PDF(Pubmed)
Abstract:
Hypofibrinogenemia and Factor XI deficiency are rare defects of hemostasis, potentially leading to spontaneous bleeding manifestations and increased bleeding risk during surgery, dentistry, and interventions. Due to the different mode of inheritance, the concomitance of both defects is extremely rare and the clinical management of combined hypofibrinogenemia and factor XI deficiency is not standardized. Here, we report a rare case of concomitant genetically determined hypofibrinogenemia and factor XI deficiency as a cause of increased spontaneous bleeding and bleeding complications during dentistry.
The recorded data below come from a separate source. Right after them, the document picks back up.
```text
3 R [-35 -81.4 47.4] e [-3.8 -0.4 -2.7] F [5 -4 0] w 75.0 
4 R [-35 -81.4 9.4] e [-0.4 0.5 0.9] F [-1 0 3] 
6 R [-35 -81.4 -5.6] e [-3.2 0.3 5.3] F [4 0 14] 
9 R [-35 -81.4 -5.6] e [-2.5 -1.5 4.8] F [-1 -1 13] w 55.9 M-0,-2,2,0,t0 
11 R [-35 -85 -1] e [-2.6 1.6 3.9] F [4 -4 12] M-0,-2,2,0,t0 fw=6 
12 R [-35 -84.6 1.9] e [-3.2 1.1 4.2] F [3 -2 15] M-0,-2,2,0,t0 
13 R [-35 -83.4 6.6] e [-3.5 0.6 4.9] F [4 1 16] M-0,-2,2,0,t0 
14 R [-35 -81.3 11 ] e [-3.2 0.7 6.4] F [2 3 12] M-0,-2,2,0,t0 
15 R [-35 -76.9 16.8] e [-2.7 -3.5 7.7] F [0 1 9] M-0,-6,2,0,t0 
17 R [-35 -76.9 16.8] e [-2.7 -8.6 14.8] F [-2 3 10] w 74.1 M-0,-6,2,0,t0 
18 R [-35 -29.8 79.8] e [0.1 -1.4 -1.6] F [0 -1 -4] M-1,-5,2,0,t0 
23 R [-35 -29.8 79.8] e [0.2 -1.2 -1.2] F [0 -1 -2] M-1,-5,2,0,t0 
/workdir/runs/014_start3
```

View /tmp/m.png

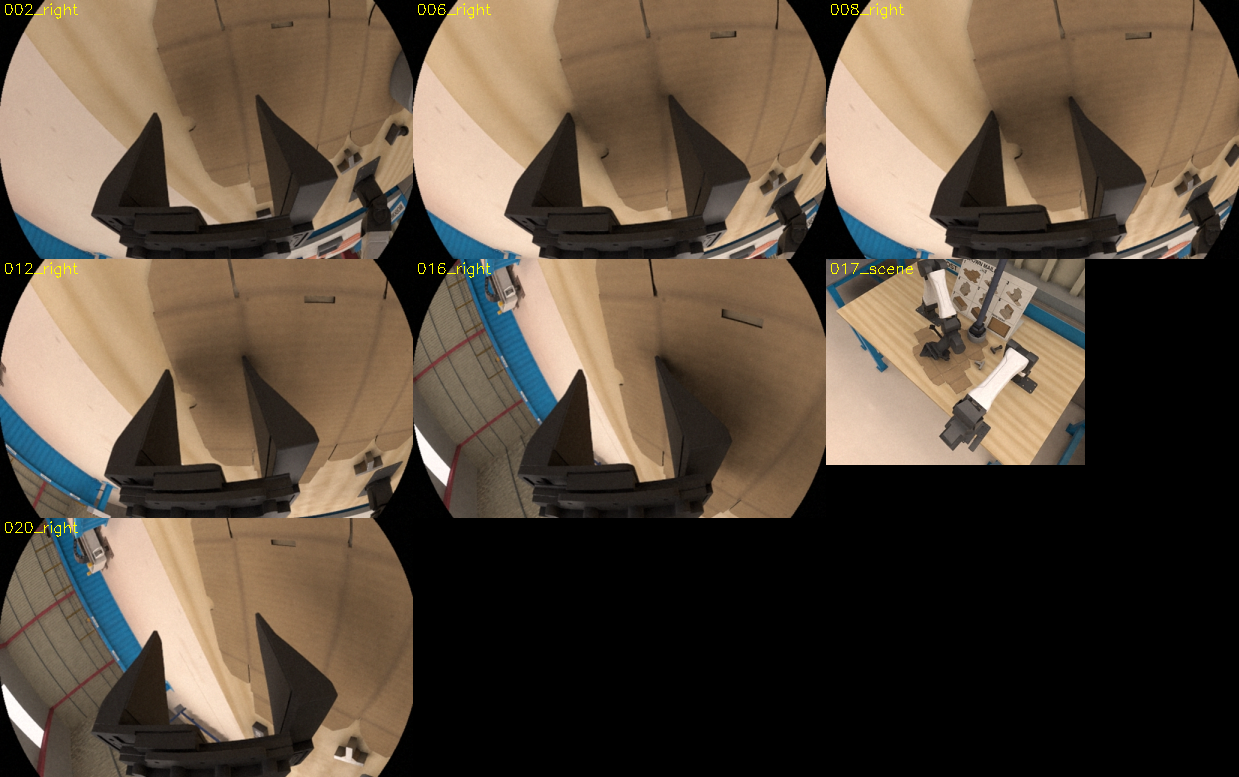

The diagnostic procedure including screening assays, single clotting factor determinations, genetic analyses, and also use of thrombin generation assays (TGA) are described. Also, we present our considerations regarding the development of an adequate prophylaxis of bleeding with fibrinogen concentrate in this case. The literature regarding the issue is briefly discussed.
摘要:
低纤维蛋白原血症和因子XI缺乏是罕见的止血缺陷,可能导致自发性出血表现和手术期间出血风险增加,牙科,和干预。由于继承方式的不同,这两种缺陷的并发极为罕见,低纤维蛋白原血症和XI因子缺乏症的临床治疗尚不规范。这里,我们报道了一例罕见的病例,其伴随的基因决定的低纤维蛋白原血症和XI因子缺乏是牙科期间自发性出血和出血并发症增加的原因.诊断程序包括筛选试验,单凝血因子测定,遗传分析,还描述了凝血酶生成测定(TGA)的用途。此外,在这种情况下,我们提出了关于使用纤维蛋白原浓缩物充分预防出血的考虑。简要讨论了有关该问题的文献。